Another question concerns the estimation of the role of multiple scattering of SPPs and light. This is important because the distance between NPs is usually comparable to their size. To address these issues, we invoke the polarization properties of the scattered light, and analyze it for various scattering geometries.

One more important question concerns the possible applications of SPP scattering for an elaboration of sensors that detect changes of the optical properties of contacting media by measurements of a change of the parameters of SPPs excitation. Commonly in such sensors one measures the angular position of the specular reflectivity minimum. In the present paper we suggest an alternative method that is based on measurements of the angular dependence of the total integrated scatter (TIS). A comparison of this method with the commonly used specular reflectivity measurement promises a much better applicability.

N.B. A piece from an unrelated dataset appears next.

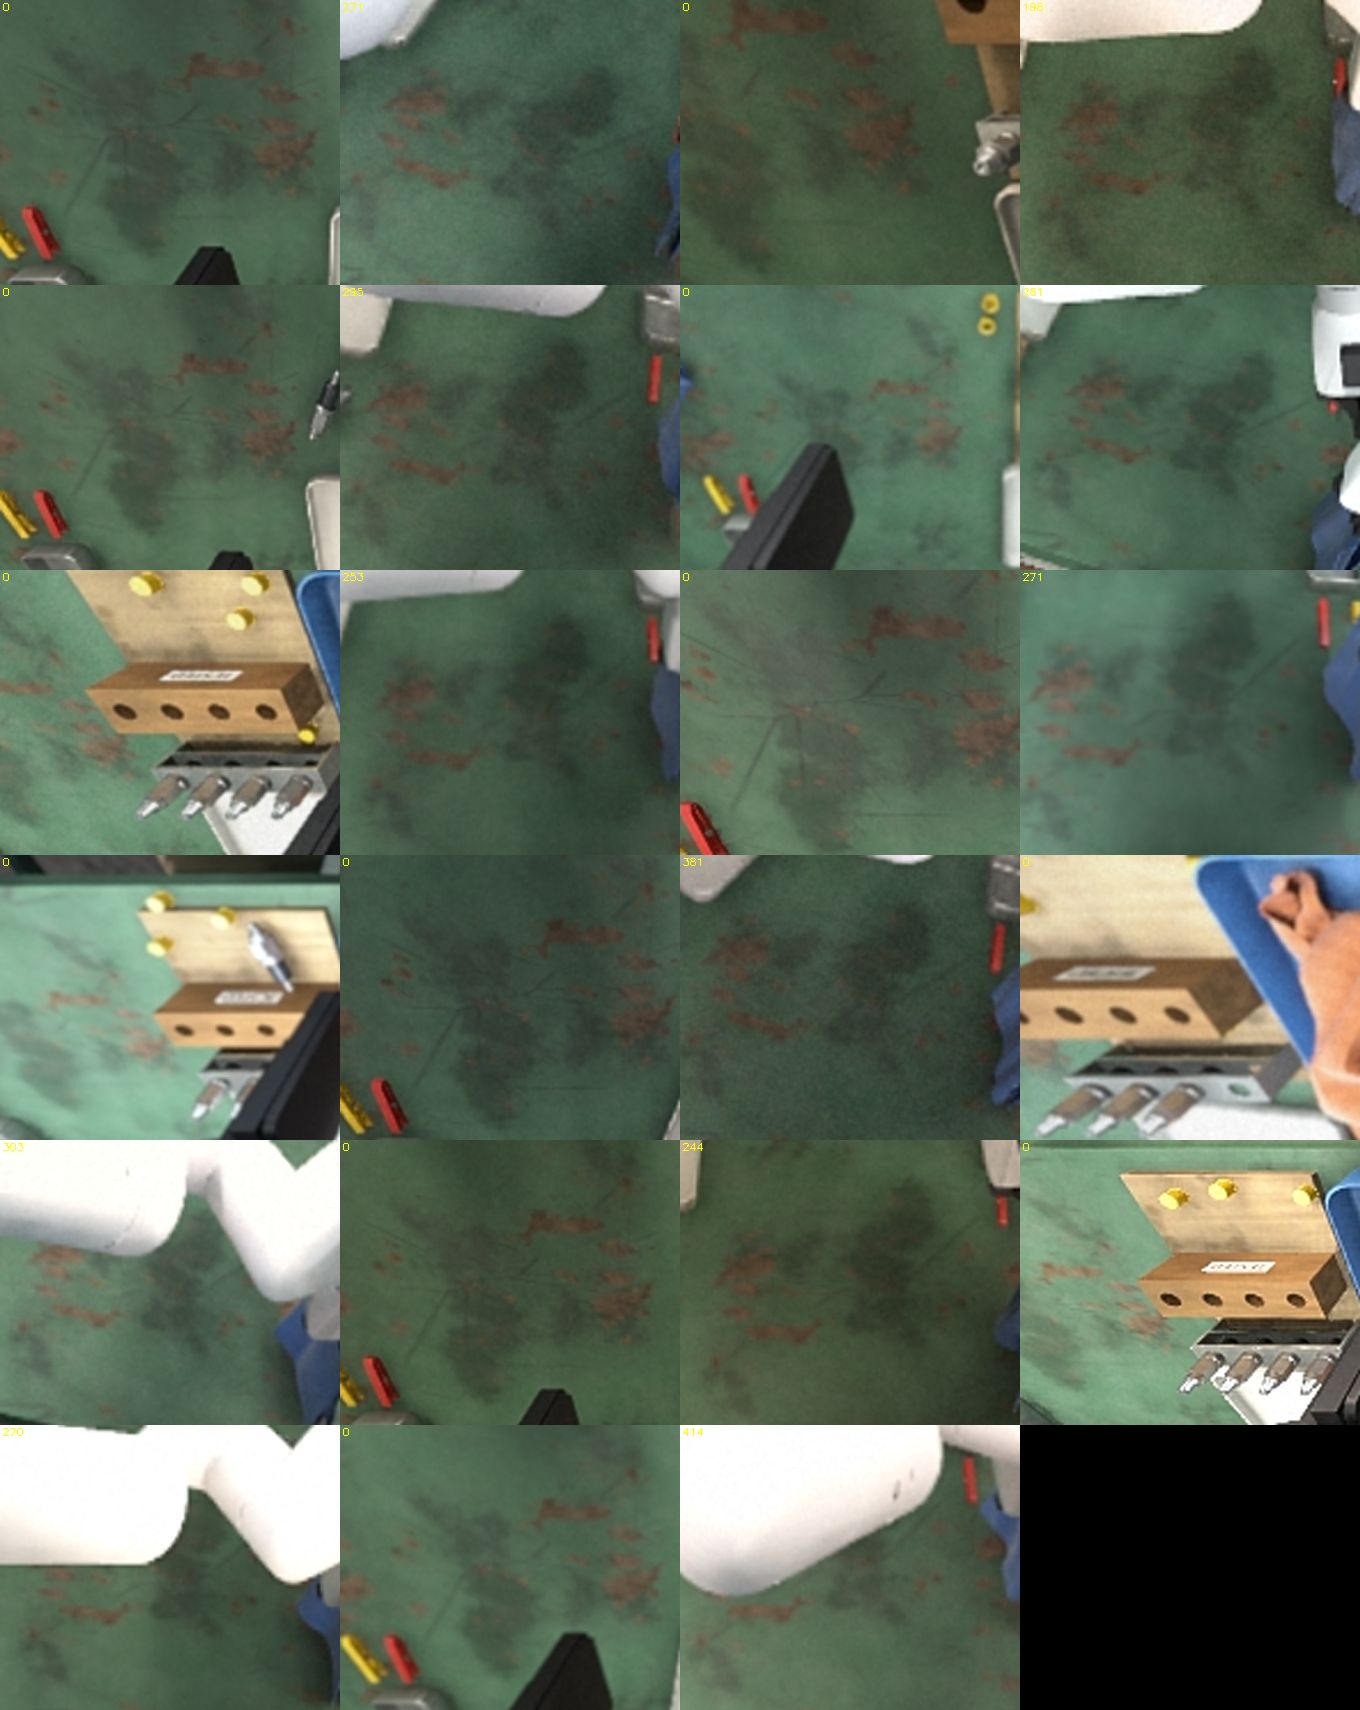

2 Theoretical calculations

In order to analyze the angular distribution of the scattered light numerically, we employ an approach that is based on the reduced Rayleigh equation and is described in detail in [5] and the references therein. The theoretical model that is considered below assumes SPPs of the form of a plane wave scattered from a single circularly symmetric surface defect on an otherwise planar metal surface. For the latter we assume a dielectric constant ε=-15.88 appropriate for silver at a vacuum wavelength of 632.8 nm. This choice of a real valued dielectric constant implies that we neglect ohmic losses. However, such a simplification is possible since the mean free path of the SPPs in question is approximately 22 µm and much larger than the diameter of the surface defects we study numerically (<0.5 µm). We obtain the differential cross section σ vac(θ, φ), measured in units of length, by dividing the power of light scattered into the vacuum region from the surface in the (θ, φ) direction by the incident power of the SPP per unit length (see Eq. (9) in Ref. [5]). Here θ is the polar angle, while φ is the azimuthal angle of scattering. For our calculations we assumed that the circularly symmetric surface defect is of Gaussian form, with the profile function ζ(x)=A exp(-x 2/R 2). Shown in Fig. 1(a–b) are the contour plots of the differential cross section into the vacuum region for two surface defects of different sizes. Obviously, for a Gaussian protuberance with a height A=5 nm and a width of R=25 nm, we see that the volume waves get excited in the backward direction, while for a larger surface defect (defined by A=50 nm and R=250 nm), they get excited in the forward direction.

 

Fig. 1. The contour plots of the differential cross section (in µm) for the light scattered into the vacuum region from a Gaussian surface defect described by (a): A=5 nm and R=25 nm, and (b): A=50 nm and R=250 nm. The direction of SPPs propagation is from left to right; (c): θ max, as a function of the surface defect size s.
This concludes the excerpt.